Do the coding exercises on a physical keyboard. A mobile device can be ideal for reading, but it's no way to code. Very, very few Web developers would attempt to do their work on a phone. The same thing goes for learning to code. Theoretically, most of the interactive exercises could be done on a mobile device. But the idea seems so perverse that I've disabled online practice on tablets, readers, and phones.

If you have an authority problem, try to get over it. When you start doing the exercises, you'll find that I can be a pain about insisting that you get every little detail right. For example, if you omit spaces where spaces belong, the program monitoring your work will tell you the code isn't correct, even though it might still run perfectly. Do I insist on having everything just so because I'm a control freak? No, it's because I have to place a limit on harmless maverick behavior in order to automate the exercises. If I were to grant you as much freedom as you might like, creating the algorithms that check your work would be, for me, a project of frightening proportions. Besides, learning to write code with fastidious precision helps you learn to pay close attention to details, a fundamental requirement for coding in any language.

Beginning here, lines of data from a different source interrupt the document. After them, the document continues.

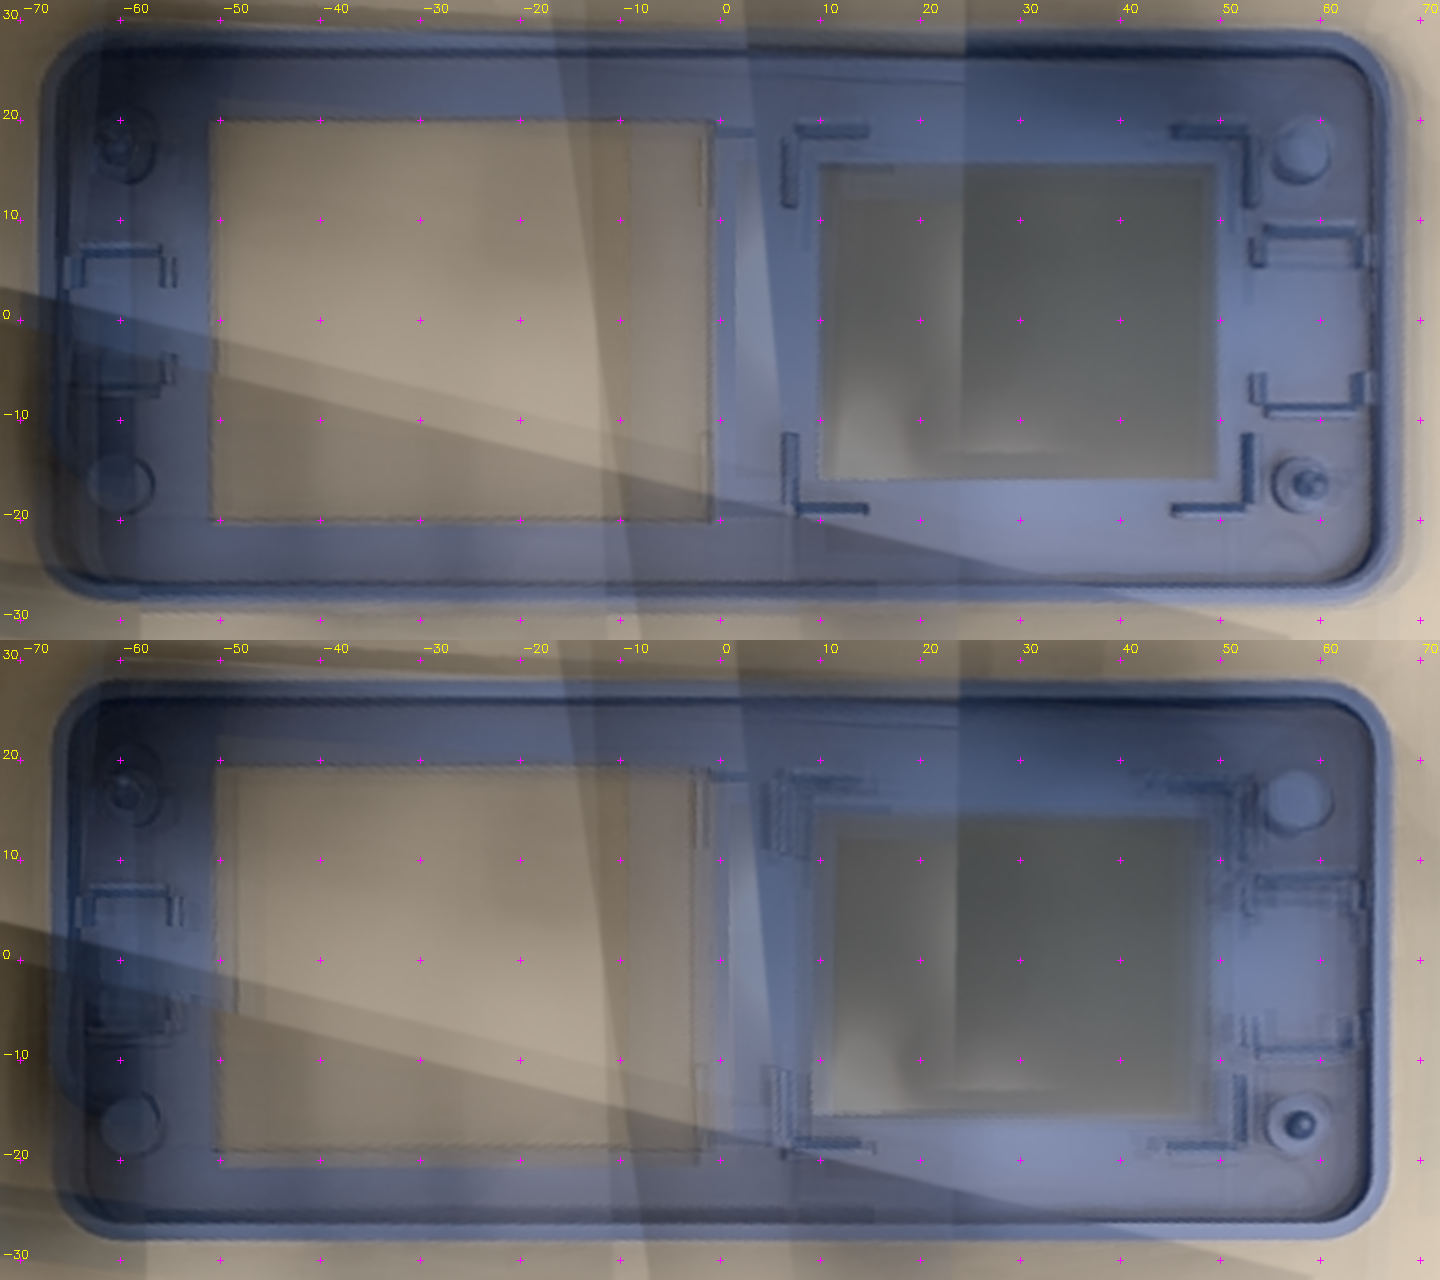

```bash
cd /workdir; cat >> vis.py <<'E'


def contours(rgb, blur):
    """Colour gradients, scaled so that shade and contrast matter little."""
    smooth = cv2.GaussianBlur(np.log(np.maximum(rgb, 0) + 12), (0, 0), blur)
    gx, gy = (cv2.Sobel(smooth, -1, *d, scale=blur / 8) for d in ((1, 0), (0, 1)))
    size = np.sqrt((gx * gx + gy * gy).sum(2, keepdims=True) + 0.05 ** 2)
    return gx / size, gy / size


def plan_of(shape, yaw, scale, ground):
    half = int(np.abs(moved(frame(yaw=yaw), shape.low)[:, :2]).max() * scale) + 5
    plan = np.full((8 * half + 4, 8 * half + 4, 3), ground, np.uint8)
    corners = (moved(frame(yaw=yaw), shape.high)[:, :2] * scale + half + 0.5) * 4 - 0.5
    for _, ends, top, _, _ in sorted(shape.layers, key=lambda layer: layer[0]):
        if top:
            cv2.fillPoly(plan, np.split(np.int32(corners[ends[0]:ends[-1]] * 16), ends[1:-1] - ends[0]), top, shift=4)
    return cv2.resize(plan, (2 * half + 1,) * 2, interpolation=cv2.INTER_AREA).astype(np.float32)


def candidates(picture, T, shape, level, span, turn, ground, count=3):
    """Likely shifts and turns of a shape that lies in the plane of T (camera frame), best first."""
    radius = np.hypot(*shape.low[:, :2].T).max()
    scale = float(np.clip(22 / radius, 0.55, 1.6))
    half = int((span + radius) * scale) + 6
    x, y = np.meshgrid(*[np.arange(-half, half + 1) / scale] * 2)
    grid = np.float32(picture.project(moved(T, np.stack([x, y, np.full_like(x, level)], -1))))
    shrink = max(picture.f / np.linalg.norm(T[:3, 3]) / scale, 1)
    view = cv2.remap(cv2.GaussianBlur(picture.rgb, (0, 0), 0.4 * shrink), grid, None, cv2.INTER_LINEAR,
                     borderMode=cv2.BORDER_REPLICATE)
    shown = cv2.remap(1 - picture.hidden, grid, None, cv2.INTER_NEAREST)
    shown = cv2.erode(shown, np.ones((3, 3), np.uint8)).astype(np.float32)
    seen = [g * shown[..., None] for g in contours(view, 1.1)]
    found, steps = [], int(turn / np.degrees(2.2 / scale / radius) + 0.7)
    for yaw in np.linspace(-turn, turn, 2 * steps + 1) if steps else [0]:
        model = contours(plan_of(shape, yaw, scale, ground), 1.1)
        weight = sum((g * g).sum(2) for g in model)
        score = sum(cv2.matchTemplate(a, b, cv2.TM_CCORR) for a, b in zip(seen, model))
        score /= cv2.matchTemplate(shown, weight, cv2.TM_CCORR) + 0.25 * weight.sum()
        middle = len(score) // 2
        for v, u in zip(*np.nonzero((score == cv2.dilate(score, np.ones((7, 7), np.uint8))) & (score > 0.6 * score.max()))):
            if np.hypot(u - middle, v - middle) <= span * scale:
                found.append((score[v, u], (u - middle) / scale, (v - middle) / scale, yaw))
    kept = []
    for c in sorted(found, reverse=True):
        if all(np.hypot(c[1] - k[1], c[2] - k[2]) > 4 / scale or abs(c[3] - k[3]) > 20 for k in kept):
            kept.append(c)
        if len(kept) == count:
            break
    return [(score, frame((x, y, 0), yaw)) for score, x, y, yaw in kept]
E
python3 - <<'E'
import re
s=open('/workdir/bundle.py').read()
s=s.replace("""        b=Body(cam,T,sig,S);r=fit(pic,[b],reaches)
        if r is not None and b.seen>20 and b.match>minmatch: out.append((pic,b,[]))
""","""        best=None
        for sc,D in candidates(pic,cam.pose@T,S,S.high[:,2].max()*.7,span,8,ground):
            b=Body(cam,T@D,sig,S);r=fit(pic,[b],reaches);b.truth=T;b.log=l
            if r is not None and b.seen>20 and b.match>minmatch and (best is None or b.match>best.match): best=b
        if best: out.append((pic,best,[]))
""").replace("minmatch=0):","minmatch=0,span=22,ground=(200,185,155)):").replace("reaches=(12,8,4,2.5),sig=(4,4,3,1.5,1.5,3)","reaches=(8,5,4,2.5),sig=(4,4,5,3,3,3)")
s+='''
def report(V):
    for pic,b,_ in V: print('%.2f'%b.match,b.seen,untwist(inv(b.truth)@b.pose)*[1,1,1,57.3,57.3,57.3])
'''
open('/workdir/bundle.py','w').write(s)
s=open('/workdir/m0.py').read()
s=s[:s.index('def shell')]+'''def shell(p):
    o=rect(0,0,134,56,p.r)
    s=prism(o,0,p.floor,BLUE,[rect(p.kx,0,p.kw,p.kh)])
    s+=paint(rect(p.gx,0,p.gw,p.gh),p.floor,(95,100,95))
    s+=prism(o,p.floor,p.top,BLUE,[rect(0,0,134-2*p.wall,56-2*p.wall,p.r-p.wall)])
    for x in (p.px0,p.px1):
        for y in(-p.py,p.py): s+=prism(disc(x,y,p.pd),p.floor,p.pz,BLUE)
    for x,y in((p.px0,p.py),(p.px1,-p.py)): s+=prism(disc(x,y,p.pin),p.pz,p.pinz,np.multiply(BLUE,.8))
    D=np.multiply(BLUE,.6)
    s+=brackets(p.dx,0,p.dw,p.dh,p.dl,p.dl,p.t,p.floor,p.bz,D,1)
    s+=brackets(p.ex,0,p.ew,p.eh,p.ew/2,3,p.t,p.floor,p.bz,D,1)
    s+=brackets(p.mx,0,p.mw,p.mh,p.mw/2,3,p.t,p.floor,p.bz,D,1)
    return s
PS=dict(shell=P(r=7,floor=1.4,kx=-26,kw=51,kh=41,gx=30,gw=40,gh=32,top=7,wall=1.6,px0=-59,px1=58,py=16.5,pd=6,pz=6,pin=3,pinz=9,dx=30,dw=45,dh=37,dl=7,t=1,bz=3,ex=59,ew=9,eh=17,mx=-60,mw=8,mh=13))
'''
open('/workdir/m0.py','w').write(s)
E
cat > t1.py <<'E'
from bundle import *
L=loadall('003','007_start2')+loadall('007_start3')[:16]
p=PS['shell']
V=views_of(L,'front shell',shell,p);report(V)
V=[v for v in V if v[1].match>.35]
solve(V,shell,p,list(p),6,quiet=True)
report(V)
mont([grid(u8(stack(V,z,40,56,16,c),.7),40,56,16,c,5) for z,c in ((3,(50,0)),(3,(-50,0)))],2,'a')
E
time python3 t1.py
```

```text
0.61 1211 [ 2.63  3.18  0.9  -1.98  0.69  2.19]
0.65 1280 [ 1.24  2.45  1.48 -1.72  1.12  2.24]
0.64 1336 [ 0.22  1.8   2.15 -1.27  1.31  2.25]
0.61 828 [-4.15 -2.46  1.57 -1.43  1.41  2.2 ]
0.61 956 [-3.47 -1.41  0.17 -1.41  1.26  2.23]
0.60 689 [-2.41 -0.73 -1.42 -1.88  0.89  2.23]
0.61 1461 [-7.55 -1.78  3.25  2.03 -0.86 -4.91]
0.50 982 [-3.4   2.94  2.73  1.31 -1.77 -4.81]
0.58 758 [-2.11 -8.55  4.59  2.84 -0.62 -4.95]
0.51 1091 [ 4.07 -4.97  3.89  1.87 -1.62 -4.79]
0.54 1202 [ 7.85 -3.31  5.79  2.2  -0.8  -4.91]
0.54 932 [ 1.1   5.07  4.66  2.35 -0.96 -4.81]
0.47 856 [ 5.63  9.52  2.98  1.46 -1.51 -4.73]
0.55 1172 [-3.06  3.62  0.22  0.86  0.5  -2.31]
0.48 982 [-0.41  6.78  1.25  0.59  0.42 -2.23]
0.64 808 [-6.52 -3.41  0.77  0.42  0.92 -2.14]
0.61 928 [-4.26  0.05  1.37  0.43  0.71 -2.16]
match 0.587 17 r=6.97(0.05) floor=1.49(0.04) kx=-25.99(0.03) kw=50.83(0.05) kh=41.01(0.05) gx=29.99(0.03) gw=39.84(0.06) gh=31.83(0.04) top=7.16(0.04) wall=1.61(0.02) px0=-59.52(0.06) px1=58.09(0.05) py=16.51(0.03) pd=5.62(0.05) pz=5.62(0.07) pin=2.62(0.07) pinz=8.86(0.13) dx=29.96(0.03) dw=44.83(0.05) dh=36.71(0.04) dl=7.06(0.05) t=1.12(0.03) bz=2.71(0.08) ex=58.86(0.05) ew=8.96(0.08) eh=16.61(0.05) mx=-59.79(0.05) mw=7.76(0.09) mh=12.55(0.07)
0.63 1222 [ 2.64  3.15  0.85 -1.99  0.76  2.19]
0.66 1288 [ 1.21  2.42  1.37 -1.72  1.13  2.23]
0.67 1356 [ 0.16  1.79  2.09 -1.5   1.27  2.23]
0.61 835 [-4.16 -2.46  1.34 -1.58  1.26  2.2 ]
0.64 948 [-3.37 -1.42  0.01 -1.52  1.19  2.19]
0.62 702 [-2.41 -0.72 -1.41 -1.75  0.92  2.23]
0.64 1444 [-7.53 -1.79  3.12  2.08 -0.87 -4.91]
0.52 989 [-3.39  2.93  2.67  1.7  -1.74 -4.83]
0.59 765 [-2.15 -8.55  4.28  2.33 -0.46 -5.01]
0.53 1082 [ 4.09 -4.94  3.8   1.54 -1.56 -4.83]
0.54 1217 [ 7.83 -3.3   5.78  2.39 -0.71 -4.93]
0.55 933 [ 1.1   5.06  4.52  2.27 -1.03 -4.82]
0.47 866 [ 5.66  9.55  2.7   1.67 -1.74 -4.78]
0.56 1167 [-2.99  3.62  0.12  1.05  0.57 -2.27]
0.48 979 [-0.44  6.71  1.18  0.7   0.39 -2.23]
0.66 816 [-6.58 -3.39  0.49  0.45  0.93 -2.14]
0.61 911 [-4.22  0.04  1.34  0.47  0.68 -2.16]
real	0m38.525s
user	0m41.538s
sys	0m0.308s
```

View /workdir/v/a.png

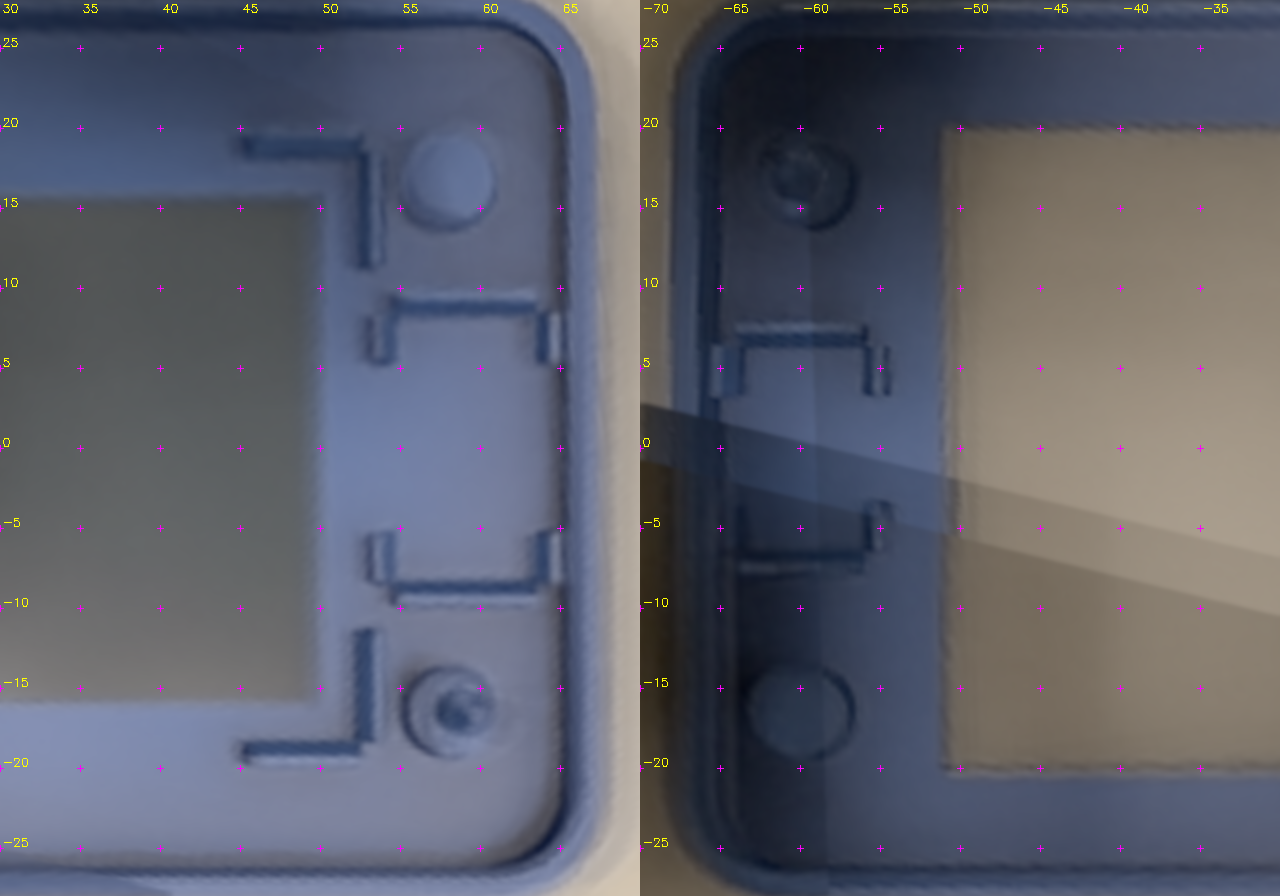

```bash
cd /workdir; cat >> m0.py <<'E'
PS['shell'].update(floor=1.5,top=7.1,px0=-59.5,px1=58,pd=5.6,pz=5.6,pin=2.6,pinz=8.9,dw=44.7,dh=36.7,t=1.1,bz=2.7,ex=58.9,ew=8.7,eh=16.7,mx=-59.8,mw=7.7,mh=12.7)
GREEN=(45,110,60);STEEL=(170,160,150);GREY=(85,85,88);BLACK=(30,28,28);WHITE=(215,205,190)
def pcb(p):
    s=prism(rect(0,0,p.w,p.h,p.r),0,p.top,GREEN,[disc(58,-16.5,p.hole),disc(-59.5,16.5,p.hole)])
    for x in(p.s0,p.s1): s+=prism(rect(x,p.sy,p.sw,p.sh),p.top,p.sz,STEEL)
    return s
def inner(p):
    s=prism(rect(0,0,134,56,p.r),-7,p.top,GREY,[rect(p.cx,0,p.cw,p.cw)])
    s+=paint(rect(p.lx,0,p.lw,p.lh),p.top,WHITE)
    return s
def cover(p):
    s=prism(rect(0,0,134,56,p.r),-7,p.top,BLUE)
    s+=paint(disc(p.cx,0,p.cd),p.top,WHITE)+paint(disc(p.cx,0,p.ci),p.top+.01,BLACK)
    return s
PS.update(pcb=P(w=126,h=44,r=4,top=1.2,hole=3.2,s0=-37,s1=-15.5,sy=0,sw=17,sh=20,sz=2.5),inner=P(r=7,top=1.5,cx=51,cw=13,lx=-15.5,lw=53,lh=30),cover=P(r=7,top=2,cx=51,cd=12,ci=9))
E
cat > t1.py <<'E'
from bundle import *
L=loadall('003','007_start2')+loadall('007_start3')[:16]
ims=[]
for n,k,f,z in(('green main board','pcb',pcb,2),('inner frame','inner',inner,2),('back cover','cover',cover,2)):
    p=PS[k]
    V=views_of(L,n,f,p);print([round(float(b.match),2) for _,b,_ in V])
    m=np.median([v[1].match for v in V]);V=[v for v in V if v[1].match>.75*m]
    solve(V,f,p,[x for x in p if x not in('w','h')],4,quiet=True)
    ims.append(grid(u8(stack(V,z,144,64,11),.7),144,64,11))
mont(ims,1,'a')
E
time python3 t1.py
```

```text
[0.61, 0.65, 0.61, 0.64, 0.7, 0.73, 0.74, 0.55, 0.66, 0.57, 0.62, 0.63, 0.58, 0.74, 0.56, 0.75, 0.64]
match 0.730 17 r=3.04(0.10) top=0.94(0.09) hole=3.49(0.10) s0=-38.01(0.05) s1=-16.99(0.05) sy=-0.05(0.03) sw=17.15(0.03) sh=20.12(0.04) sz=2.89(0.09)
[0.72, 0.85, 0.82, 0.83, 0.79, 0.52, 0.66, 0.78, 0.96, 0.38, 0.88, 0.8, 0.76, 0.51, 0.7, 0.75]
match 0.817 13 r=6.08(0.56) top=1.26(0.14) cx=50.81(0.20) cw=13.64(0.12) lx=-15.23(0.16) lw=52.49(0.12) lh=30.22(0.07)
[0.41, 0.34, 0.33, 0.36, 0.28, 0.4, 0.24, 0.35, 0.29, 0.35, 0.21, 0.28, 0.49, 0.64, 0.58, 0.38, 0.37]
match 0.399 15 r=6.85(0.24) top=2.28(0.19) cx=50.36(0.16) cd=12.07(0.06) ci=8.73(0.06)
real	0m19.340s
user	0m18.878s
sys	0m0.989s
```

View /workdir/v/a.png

Subscribe, temporarily, to my formatting biases. Current code formatting is like seventeenth-century spelling. Everyone does it his own way. There are no universally accepted standards. But the algorithms that check your work when you do the interactive exercises need standards. They can't grant you the latitude that a human teacher could, because, let's face it, algorithms aren't that bright. So I've had to settle on certain conventions. All of the conventions I teach are embraced by a large segment of the coding community, so you'll be in good company. But that doesn't mean you'll be married to my formatting biases forever. When you start coding projects, you'll soon develop your own opinions or join an organization that has a stylebook. Until then, I'll ask you to make your code look like my code.